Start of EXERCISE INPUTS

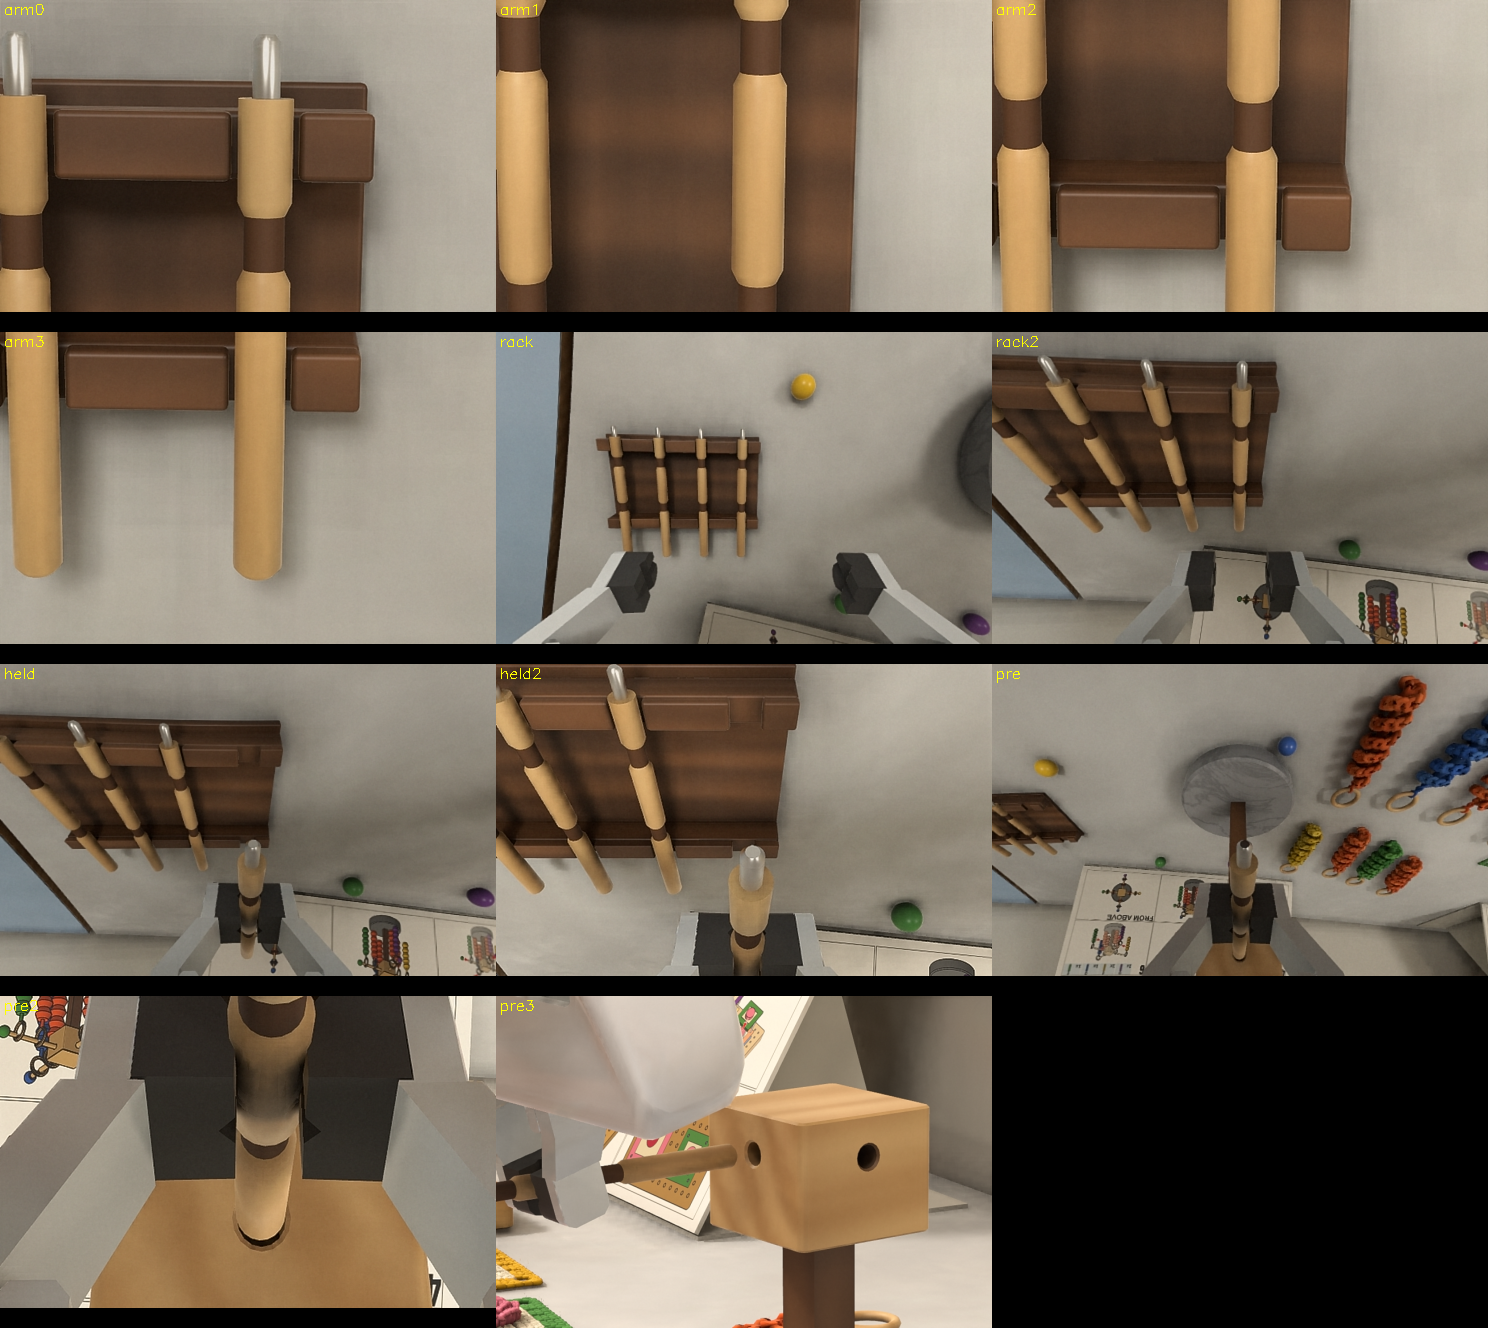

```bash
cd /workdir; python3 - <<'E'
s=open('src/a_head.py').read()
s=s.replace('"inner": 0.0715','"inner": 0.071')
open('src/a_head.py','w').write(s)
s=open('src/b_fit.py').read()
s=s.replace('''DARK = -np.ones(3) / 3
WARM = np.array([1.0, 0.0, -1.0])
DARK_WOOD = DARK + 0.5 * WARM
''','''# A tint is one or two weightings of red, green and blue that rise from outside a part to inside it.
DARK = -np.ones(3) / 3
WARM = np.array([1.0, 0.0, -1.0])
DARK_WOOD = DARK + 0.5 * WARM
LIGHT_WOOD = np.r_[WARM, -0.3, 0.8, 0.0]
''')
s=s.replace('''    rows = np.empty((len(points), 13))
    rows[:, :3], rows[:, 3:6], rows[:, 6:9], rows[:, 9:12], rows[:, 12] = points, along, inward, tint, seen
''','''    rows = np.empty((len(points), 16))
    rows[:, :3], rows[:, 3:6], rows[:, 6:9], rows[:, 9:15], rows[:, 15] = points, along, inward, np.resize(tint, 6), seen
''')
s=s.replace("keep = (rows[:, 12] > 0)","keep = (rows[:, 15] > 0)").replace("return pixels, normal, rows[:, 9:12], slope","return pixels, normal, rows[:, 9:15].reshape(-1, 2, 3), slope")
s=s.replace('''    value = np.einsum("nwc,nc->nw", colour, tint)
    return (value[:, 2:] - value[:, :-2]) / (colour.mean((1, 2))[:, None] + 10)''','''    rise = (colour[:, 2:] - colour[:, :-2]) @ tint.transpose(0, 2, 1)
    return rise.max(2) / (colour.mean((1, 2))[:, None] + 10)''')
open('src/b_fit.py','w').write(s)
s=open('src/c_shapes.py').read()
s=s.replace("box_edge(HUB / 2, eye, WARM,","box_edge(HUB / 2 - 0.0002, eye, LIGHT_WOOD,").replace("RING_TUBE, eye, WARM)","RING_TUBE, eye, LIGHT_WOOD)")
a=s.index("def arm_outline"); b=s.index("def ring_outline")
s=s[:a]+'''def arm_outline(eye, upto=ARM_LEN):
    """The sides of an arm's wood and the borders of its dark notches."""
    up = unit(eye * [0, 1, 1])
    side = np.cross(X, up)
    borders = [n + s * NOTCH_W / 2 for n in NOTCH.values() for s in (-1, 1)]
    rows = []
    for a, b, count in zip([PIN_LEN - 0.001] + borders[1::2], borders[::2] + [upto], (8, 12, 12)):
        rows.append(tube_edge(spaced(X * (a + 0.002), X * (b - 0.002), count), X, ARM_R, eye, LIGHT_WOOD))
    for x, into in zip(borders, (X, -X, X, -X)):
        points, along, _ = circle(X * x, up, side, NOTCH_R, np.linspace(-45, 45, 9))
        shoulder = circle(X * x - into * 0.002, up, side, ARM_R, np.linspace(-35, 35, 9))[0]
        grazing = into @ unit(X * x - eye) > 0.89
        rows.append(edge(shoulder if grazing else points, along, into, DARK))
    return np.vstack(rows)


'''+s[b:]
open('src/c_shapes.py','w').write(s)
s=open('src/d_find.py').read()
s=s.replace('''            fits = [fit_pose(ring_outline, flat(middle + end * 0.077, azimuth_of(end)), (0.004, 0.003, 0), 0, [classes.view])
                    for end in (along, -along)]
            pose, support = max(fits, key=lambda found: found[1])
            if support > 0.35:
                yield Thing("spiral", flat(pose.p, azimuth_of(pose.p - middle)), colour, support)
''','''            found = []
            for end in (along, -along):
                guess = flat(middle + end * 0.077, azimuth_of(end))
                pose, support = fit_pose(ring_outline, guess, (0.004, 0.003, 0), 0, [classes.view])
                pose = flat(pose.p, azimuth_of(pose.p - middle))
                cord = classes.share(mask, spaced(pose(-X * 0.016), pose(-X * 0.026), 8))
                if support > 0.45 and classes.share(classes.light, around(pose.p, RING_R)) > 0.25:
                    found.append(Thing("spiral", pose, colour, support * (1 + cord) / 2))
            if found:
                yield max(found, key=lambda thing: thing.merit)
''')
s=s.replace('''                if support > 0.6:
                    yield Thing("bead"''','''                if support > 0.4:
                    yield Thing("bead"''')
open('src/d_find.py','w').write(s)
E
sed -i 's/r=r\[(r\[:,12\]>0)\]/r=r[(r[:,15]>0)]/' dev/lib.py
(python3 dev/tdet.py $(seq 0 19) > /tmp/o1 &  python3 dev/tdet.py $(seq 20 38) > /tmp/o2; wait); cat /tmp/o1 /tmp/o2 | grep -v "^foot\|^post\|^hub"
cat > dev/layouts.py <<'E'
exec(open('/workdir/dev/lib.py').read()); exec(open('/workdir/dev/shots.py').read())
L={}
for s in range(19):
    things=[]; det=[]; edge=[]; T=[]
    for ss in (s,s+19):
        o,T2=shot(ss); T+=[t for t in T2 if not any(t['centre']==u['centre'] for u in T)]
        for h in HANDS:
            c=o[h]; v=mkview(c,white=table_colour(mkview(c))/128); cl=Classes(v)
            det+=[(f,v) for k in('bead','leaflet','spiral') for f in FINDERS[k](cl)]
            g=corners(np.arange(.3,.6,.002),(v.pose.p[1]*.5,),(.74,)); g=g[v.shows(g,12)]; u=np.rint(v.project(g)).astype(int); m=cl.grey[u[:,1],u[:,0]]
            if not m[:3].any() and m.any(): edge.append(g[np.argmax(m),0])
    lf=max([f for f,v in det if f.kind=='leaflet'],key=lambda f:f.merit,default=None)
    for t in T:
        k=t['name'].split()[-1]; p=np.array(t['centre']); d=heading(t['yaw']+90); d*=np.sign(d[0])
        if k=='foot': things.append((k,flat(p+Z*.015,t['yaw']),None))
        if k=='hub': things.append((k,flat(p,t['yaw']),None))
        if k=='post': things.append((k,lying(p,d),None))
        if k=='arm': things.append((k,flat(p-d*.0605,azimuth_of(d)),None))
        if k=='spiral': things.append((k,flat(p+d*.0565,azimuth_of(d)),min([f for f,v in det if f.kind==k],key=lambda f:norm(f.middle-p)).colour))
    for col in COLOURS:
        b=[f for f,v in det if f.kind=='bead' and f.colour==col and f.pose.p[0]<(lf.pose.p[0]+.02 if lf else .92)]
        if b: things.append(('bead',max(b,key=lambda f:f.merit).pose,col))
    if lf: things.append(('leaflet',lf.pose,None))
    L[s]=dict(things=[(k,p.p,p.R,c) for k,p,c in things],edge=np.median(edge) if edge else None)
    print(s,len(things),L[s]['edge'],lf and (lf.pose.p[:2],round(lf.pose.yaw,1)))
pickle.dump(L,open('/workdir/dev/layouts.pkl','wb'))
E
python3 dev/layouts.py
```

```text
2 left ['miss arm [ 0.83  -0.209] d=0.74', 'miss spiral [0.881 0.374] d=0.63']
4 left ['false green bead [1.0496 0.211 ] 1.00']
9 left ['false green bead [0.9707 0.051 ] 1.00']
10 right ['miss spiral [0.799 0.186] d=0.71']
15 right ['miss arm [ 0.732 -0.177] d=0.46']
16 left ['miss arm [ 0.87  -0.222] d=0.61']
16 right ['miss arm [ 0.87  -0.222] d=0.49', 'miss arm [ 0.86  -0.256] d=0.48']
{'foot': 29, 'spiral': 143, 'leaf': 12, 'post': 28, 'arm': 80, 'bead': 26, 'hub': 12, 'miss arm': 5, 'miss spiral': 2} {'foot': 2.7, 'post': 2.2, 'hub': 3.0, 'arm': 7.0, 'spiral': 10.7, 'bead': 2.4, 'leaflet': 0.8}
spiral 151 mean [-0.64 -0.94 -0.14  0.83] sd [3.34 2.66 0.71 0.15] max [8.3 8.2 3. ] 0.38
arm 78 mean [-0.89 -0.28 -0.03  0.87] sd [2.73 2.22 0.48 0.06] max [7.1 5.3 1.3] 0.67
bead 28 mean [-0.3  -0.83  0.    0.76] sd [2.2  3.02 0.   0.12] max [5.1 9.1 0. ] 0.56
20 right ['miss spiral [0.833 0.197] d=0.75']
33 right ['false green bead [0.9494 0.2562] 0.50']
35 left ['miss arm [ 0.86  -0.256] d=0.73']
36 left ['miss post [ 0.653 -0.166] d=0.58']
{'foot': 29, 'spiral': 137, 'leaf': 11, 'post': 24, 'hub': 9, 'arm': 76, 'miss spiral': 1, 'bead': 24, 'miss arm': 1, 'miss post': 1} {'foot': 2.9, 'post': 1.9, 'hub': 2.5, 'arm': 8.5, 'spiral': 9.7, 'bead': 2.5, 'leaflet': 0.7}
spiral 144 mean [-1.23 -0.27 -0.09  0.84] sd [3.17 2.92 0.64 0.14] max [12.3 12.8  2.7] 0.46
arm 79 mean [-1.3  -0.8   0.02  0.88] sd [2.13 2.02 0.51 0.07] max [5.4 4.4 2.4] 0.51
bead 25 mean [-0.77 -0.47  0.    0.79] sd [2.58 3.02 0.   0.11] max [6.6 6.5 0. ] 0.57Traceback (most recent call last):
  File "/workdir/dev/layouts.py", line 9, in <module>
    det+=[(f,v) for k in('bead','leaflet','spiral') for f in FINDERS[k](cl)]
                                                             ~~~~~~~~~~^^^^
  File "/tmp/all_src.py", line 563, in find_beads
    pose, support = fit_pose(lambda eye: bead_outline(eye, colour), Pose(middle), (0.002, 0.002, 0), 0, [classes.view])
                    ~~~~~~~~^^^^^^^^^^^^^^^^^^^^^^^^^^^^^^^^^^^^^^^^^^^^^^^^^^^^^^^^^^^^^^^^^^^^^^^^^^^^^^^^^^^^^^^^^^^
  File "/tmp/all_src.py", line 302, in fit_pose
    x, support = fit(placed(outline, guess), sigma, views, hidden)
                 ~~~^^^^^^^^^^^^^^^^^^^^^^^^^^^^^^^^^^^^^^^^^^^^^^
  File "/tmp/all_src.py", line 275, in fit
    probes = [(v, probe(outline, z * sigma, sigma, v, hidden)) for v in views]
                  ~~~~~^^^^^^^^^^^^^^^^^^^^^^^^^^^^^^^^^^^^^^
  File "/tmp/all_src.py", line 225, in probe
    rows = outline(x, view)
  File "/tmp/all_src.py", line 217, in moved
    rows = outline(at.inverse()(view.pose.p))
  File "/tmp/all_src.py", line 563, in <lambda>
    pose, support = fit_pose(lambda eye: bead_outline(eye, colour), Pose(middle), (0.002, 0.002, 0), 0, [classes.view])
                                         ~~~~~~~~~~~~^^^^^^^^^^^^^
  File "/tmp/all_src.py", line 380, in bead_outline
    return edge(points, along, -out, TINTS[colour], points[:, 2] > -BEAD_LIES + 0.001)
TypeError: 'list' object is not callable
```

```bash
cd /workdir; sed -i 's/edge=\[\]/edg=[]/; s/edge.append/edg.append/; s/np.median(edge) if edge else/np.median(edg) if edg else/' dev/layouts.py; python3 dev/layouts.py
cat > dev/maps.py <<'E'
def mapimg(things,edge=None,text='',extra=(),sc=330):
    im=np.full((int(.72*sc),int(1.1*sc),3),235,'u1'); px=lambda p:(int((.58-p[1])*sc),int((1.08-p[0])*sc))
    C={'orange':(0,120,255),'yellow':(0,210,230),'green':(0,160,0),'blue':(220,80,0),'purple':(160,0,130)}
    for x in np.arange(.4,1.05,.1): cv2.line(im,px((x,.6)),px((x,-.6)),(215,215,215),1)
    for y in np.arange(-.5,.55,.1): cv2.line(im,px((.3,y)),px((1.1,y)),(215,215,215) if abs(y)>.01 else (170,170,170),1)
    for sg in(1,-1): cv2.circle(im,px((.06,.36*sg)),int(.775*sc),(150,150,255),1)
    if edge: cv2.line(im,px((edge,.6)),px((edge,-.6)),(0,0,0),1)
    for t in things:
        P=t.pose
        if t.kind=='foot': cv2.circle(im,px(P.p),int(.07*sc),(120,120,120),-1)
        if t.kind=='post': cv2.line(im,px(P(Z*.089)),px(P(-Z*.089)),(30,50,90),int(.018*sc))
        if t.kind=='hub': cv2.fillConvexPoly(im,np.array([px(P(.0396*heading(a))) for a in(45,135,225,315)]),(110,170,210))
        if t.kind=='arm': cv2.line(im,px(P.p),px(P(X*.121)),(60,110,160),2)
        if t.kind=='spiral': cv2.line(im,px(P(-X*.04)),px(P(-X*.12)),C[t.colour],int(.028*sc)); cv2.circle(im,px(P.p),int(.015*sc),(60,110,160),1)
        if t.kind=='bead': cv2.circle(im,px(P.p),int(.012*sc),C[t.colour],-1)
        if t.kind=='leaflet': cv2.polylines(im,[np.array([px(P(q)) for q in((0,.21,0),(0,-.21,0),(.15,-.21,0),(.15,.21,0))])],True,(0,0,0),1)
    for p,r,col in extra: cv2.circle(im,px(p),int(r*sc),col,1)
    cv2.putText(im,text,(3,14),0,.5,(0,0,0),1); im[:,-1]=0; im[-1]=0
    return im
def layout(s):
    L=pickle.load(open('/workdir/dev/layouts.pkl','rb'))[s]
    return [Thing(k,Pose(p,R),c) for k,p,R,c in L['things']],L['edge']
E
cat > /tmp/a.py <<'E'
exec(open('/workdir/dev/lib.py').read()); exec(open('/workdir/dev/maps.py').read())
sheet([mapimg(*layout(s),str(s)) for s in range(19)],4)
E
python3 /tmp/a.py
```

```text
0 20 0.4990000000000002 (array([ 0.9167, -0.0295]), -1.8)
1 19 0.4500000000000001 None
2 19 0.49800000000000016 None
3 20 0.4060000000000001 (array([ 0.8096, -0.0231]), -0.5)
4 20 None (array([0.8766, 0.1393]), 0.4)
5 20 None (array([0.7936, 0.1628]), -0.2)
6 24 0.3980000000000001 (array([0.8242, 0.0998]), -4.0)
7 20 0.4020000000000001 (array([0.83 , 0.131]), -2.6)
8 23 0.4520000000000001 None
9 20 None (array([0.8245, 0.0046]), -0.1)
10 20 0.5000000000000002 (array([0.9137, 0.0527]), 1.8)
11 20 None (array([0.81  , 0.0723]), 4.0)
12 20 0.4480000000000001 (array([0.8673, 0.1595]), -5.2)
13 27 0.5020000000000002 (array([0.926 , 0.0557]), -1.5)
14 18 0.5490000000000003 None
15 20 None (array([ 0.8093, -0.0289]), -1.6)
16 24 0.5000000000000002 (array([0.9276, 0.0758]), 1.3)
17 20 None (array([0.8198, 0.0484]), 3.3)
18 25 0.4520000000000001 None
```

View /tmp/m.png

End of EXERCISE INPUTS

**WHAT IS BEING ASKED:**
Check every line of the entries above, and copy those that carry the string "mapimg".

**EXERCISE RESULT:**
def mapimg(things,edge=None,text='',extra=(),sc=330):
sheet([mapimg(*layout(s),str(s)) for s in range(19)],4)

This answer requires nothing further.